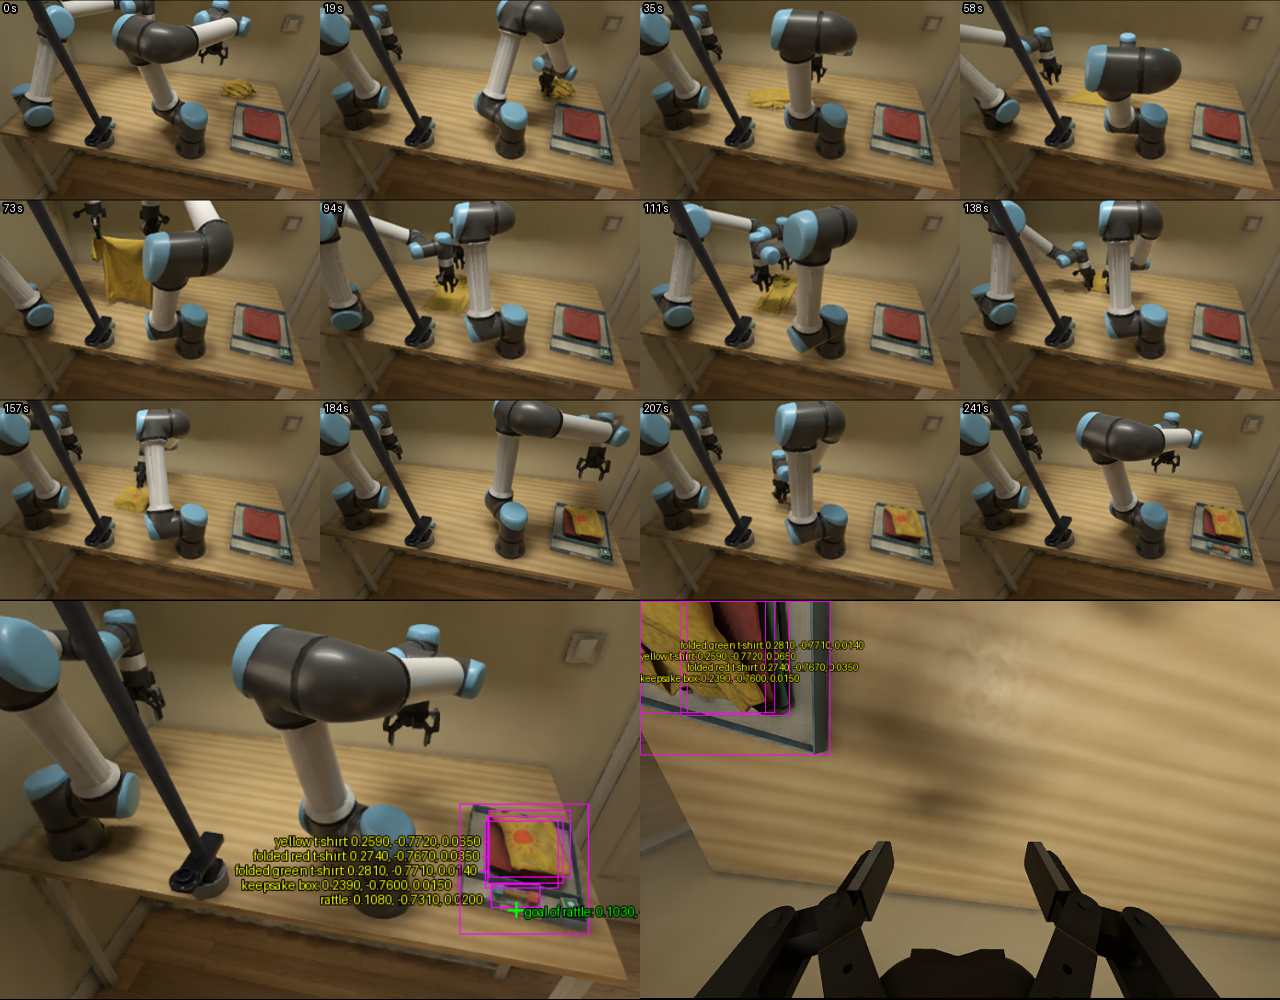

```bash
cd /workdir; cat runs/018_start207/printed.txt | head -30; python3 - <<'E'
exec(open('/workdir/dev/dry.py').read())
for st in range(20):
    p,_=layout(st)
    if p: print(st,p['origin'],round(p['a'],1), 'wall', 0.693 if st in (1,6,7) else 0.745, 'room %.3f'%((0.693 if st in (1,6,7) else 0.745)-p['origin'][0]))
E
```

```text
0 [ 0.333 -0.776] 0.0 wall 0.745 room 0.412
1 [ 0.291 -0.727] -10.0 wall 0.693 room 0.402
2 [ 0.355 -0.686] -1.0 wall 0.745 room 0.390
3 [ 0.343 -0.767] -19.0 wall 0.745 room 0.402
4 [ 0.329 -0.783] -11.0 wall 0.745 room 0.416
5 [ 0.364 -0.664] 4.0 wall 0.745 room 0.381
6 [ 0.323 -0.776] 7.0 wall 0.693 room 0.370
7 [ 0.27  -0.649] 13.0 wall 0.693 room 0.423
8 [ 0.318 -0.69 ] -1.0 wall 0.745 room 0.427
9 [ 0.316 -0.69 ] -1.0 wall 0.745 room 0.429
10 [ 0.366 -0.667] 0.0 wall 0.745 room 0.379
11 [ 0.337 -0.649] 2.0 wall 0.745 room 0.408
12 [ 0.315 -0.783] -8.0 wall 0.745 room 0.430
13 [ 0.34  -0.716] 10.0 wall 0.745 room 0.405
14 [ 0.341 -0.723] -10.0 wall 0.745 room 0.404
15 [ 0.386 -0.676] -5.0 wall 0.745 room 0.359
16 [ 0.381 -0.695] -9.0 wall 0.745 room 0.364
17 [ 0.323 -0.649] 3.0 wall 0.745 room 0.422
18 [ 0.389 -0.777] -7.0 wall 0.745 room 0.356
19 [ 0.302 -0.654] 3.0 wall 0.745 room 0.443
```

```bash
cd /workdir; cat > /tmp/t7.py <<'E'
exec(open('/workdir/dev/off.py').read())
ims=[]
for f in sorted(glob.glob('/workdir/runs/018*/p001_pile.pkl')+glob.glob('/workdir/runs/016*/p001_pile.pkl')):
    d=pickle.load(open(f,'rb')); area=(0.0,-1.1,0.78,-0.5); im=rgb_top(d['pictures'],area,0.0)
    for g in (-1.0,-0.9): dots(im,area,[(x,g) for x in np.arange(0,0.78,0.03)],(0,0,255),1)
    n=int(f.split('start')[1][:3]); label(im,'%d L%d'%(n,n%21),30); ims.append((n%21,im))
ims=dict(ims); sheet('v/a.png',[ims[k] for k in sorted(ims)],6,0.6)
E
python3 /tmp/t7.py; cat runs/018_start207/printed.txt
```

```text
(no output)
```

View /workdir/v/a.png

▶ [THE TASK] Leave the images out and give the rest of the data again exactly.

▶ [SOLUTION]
```bash
cd /workdir; cat runs/018_start207/printed.txt | head -30; python3 - <<'E'
exec(open('/workdir/dev/dry.py').read())
for st in range(20):
    p,_=layout(st)
    if p: print(st,p['origin'],round(p['a'],1), 'wall', 0.693 if st in (1,6,7) else 0.745, 'room %.3f'%((0.693 if st in (1,6,7) else 0.745)-p['origin'][0]))
E
```

```text
0 [ 0.333 -0.776] 0.0 wall 0.745 room 0.412
1 [ 0.291 -0.727] -10.0 wall 0.693 room 0.402
2 [ 0.355 -0.686] -1.0 wall 0.745 room 0.390
3 [ 0.343 -0.767] -19.0 wall 0.745 room 0.402
4 [ 0.329 -0.783] -11.0 wall 0.745 room 0.416
5 [ 0.364 -0.664] 4.0 wall 0.745 room 0.381
6 [ 0.323 -0.776] 7.0 wall 0.693 room 0.370
7 [ 0.27  -0.649] 13.0 wall 0.693 room 0.423
8 [ 0.318 -0.69 ] -1.0 wall 0.745 room 0.427
9 [ 0.316 -0.69 ] -1.0 wall 0.745 room 0.429
10 [ 0.366 -0.667] 0.0 wall 0.745 room 0.379
11 [ 0.337 -0.649] 2.0 wall 0.745 room 0.408
12 [ 0.315 -0.783] -8.0 wall 0.745 room 0.430
13 [ 0.34  -0.716] 10.0 wall 0.745 room 0.405
14 [ 0.341 -0.723] -10.0 wall 0.745 room 0.404
15 [ 0.386 -0.676] -5.0 wall 0.745 room 0.359
16 [ 0.381 -0.695] -9.0 wall 0.745 room 0.364
17 [ 0.323 -0.649] 3.0 wall 0.745 room 0.422
18 [ 0.389 -0.777] -7.0 wall 0.745 room 0.356
19 [ 0.302 -0.654] 3.0 wall 0.745 room 0.443
```

```bash
cd /workdir; cat > /tmp/t7.py <<'E'
exec(open('/workdir/dev/off.py').read())
ims=[]
for f in sorted(glob.glob('/workdir/runs/018*/p001_pile.pkl')+glob.glob('/workdir/runs/016*/p001_pile.pkl')):
    d=pickle.load(open(f,'rb')); area=(0.0,-1.1,0.78,-0.5); im=rgb_top(d['pictures'],area,0.0)
    for g in (-1.0,-0.9): dots(im,area,[(x,g) for x in np.arange(0,0.78,0.03)],(0,0,255),1)
    n=int(f.split('start')[1][:3]); label(im,'%d L%d'%(n,n%21),30); ims.append((n%21,im))
ims=dict(ims); sheet('v/a.png',[ims[k] for k in sorted(ims)],6,0.6)
E
python3 /tmp/t7.py; cat runs/018_start207/printed.txt
```

```text
(no output)
```

View /workdir/v/a.png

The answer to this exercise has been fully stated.